Time fractional evolution of two superconducting charge qubits

Abstract

We investigate the quantum correlation dynamics between two superconducting charge qubits (TSC-Q), governed by the time-fractional Schrödinger equation (TFSE), a framework incorporating non-Markovian memory effects arising from environmental interactions. By analyzing separable and partially entangled initial states, we highlight the central role of the fractional order $\tau$, Josephson energies ($E_{J1}$, $E_{J2}$), and coupling strength ($E_m$) in modulating concurrence, quantum steering asymmetry, and Bell nonlocality (via the CHSH inequality).

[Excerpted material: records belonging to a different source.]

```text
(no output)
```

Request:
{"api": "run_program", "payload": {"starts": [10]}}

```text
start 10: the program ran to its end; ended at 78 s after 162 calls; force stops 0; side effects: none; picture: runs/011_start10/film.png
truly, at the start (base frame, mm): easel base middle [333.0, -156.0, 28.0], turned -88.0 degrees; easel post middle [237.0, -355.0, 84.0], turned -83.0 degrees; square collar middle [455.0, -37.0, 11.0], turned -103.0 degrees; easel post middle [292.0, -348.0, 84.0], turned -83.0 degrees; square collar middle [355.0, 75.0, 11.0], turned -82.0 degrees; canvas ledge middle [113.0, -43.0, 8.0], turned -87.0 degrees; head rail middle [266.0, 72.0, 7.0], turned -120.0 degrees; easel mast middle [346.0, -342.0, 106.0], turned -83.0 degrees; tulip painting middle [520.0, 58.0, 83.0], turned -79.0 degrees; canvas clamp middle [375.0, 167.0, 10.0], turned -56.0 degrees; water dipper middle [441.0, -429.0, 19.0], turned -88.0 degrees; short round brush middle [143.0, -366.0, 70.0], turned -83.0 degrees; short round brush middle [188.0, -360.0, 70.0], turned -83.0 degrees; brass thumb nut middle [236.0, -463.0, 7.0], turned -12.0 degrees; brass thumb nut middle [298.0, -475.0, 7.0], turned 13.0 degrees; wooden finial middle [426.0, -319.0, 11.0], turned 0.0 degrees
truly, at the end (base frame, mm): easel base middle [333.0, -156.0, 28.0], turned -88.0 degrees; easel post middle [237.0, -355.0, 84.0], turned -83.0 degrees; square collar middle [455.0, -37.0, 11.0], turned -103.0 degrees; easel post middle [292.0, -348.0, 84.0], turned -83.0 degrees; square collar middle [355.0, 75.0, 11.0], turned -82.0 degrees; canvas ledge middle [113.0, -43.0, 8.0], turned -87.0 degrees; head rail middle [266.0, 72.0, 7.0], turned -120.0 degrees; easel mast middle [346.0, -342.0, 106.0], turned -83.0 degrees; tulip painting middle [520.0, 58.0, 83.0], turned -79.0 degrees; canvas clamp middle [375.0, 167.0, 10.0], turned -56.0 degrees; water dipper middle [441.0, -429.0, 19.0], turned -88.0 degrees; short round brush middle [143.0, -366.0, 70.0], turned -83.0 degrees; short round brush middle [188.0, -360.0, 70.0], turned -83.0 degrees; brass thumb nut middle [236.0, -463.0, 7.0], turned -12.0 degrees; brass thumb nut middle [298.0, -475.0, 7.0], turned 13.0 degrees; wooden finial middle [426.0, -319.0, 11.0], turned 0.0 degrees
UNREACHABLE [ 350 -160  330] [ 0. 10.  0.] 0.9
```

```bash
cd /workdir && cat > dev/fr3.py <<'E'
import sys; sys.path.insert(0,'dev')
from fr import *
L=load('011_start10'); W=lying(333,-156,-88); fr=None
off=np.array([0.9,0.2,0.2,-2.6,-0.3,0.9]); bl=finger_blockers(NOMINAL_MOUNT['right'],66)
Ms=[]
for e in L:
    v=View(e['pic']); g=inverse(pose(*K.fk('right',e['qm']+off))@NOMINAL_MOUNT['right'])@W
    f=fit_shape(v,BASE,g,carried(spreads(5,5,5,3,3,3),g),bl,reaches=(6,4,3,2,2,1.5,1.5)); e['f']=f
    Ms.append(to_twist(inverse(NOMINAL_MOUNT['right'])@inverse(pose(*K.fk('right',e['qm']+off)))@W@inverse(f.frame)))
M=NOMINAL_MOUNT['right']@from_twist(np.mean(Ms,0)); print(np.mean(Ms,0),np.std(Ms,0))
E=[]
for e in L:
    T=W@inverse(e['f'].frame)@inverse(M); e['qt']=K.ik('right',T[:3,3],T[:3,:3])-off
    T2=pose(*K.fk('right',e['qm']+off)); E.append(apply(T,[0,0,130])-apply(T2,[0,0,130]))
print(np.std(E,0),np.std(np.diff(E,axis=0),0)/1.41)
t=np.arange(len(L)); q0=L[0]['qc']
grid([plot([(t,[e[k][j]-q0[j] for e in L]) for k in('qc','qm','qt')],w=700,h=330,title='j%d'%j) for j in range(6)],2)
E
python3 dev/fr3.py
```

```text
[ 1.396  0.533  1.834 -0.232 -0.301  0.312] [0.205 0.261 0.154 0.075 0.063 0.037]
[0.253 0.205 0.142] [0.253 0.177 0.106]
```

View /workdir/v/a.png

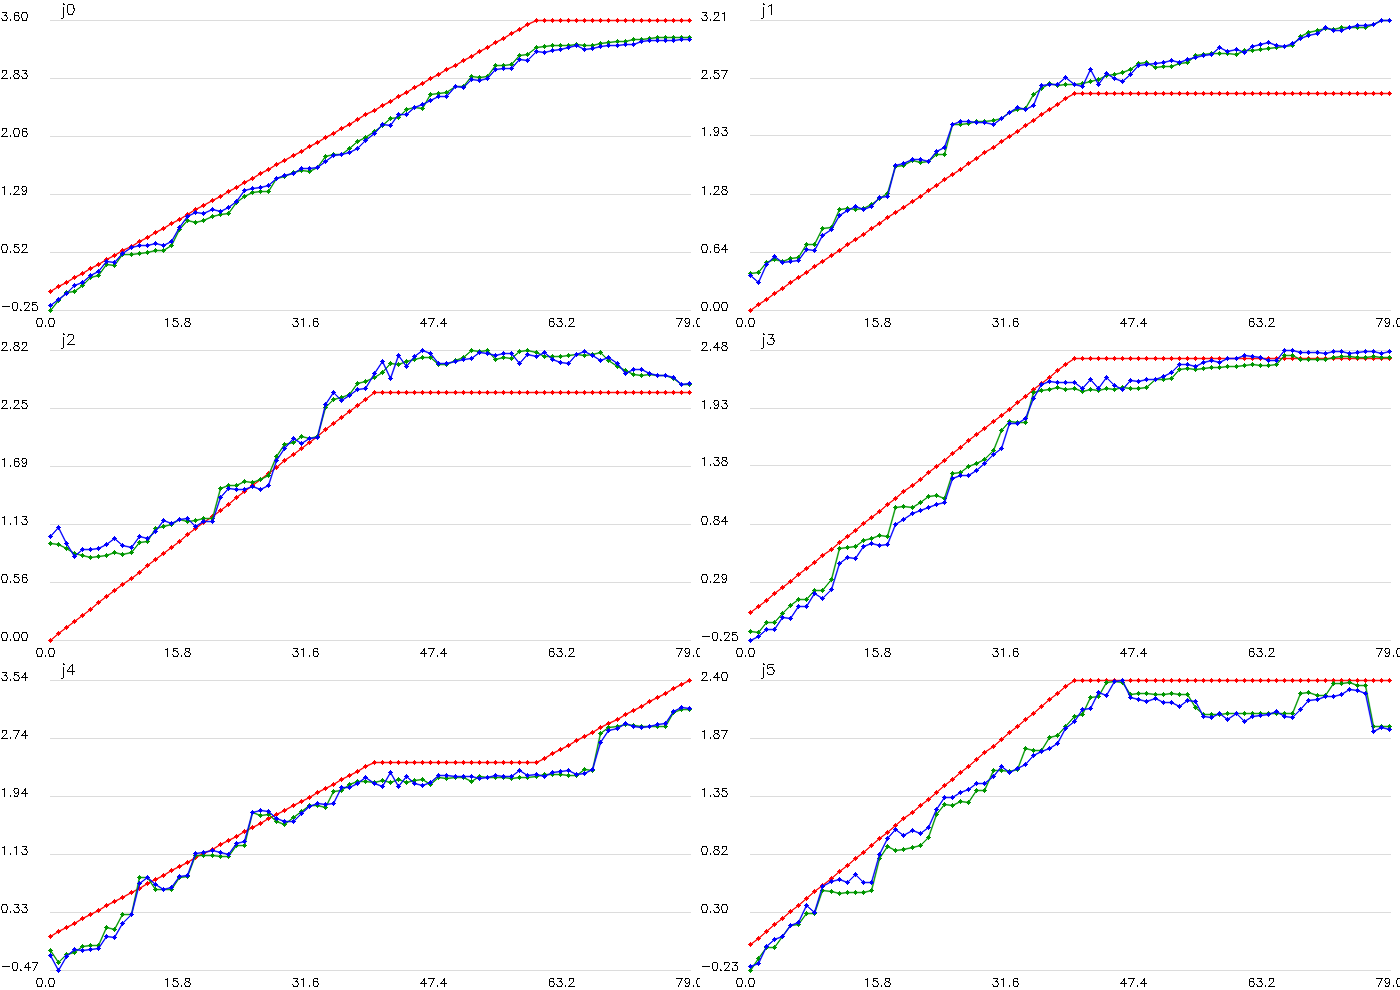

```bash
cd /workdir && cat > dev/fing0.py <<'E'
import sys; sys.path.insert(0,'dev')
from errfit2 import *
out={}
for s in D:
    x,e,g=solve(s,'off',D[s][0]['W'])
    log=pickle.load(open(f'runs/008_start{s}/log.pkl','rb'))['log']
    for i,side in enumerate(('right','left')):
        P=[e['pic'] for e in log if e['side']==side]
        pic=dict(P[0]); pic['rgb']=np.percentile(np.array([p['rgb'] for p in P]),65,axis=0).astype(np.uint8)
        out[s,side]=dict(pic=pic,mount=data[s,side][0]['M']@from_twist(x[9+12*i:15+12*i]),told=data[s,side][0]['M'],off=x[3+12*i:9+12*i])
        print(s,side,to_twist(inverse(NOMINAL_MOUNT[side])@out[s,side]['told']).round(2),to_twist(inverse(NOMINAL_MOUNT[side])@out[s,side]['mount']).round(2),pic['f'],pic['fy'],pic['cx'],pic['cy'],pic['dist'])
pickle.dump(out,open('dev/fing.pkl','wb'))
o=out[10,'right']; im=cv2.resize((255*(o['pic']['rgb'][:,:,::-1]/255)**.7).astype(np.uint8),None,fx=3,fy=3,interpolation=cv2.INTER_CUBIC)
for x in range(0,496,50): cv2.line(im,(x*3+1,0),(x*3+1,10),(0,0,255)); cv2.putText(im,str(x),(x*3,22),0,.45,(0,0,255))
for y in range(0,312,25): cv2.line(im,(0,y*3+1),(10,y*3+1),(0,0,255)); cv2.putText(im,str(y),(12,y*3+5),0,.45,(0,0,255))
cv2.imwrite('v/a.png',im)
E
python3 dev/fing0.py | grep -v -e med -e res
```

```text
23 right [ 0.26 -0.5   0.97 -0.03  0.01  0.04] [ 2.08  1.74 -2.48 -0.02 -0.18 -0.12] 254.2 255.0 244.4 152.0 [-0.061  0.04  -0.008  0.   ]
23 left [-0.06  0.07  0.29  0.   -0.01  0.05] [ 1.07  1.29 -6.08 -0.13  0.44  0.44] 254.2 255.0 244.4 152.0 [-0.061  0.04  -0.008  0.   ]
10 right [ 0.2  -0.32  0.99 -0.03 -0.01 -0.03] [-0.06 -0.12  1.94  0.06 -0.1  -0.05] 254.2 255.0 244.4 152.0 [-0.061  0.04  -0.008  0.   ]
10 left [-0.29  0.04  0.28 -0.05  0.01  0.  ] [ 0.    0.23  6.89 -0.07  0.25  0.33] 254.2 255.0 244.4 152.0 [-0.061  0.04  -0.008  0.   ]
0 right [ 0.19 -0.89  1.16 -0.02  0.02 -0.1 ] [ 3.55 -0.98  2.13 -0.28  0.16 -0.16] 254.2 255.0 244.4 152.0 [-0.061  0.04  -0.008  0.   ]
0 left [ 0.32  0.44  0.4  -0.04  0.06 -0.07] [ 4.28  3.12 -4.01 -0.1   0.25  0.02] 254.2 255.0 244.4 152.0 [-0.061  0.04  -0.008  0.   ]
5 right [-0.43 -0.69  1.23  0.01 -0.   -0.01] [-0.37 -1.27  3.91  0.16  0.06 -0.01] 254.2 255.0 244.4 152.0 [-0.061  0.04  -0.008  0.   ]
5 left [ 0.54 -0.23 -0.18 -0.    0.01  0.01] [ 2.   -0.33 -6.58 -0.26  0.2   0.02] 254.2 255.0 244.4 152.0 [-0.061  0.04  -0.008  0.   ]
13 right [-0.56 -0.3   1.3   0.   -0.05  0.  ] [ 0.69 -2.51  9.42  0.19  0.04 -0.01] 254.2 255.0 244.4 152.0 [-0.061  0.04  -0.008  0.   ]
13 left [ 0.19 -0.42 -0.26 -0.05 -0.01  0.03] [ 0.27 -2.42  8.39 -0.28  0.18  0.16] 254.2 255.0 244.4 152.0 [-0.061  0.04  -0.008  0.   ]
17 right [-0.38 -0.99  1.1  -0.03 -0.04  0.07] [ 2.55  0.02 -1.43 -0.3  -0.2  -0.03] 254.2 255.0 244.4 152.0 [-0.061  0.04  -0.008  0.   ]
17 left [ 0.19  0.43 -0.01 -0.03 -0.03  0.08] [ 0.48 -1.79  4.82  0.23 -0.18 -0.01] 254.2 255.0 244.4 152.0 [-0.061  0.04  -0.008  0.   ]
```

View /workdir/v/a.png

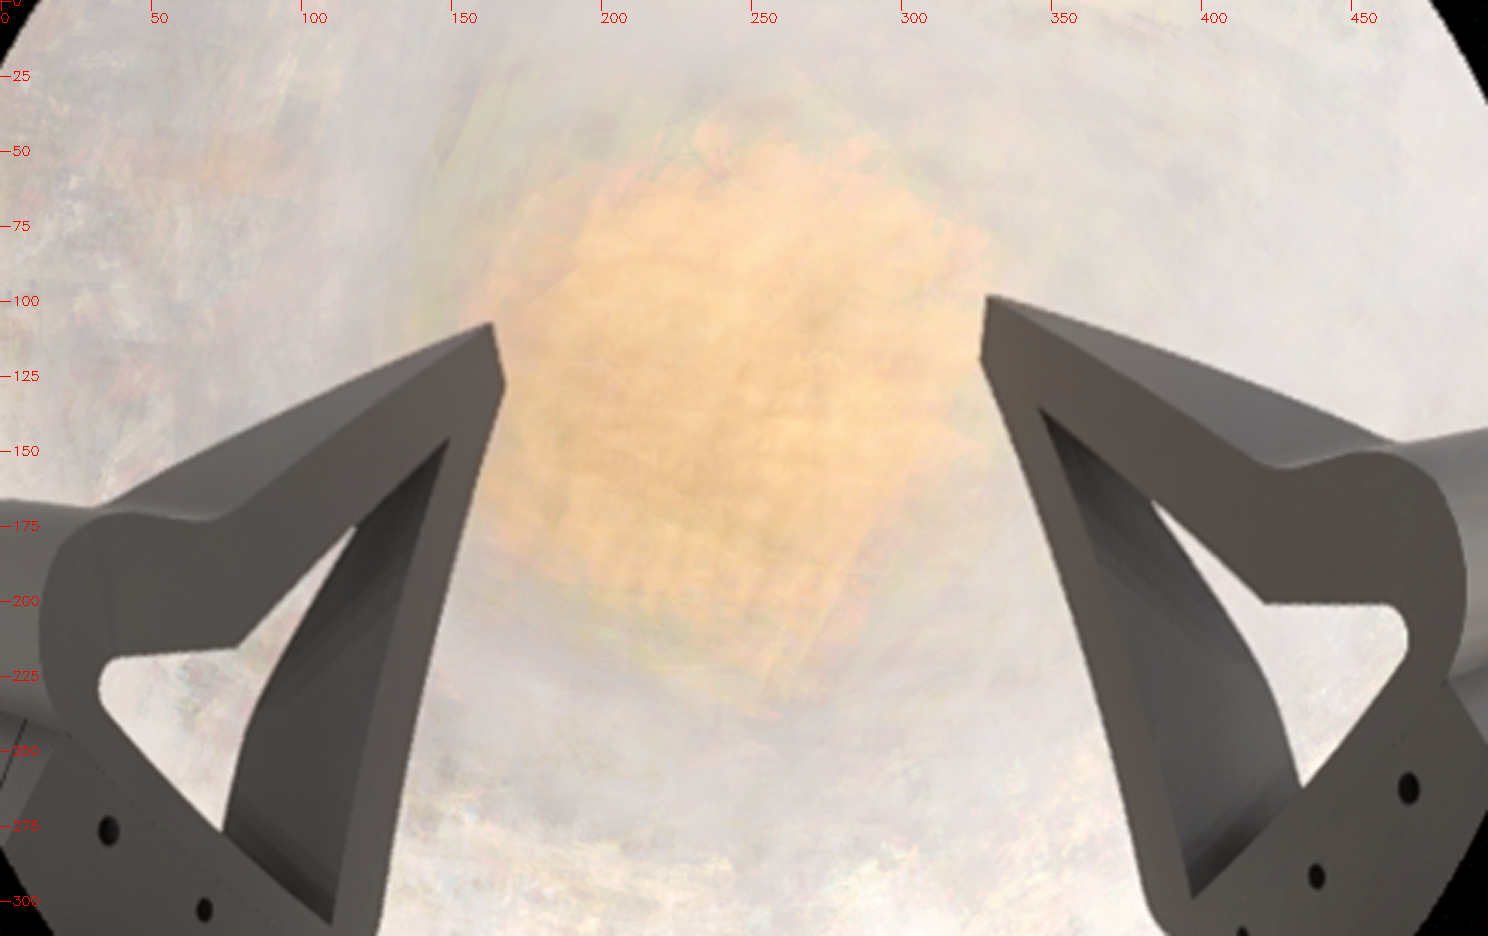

Our results indicate that a decrease in the value of $\tau$ promotes a faster generation of quantum correlations for separable and partially entangled states, highlighting the dual role of $\tau$ as both a catalyst and a stabilizer of quantum resources. Furthermore, it is important to note that optimal behavior of quantum correlations is observed when the Josephson energies of the two qubits are close, i.e., when $E_{J2}\approx E_{J1}$. In addition, a stronger coupling strength, denoted by $E_m$, further enhances the generation of these correlations. The synergy among $\tau$, $E_{J1}$, $E_{J2}$, and $E_m$ defines a tunable parameter space for engineering memory-driven correlations to mitigate decoherence. These results position the TFSE as a promising tool for modeling non-Markovian dynamics in superconducting architectures, paving the way for robust quantum platforms with enhanced correlations, suitable for scalable quantum computing and secure communication systems.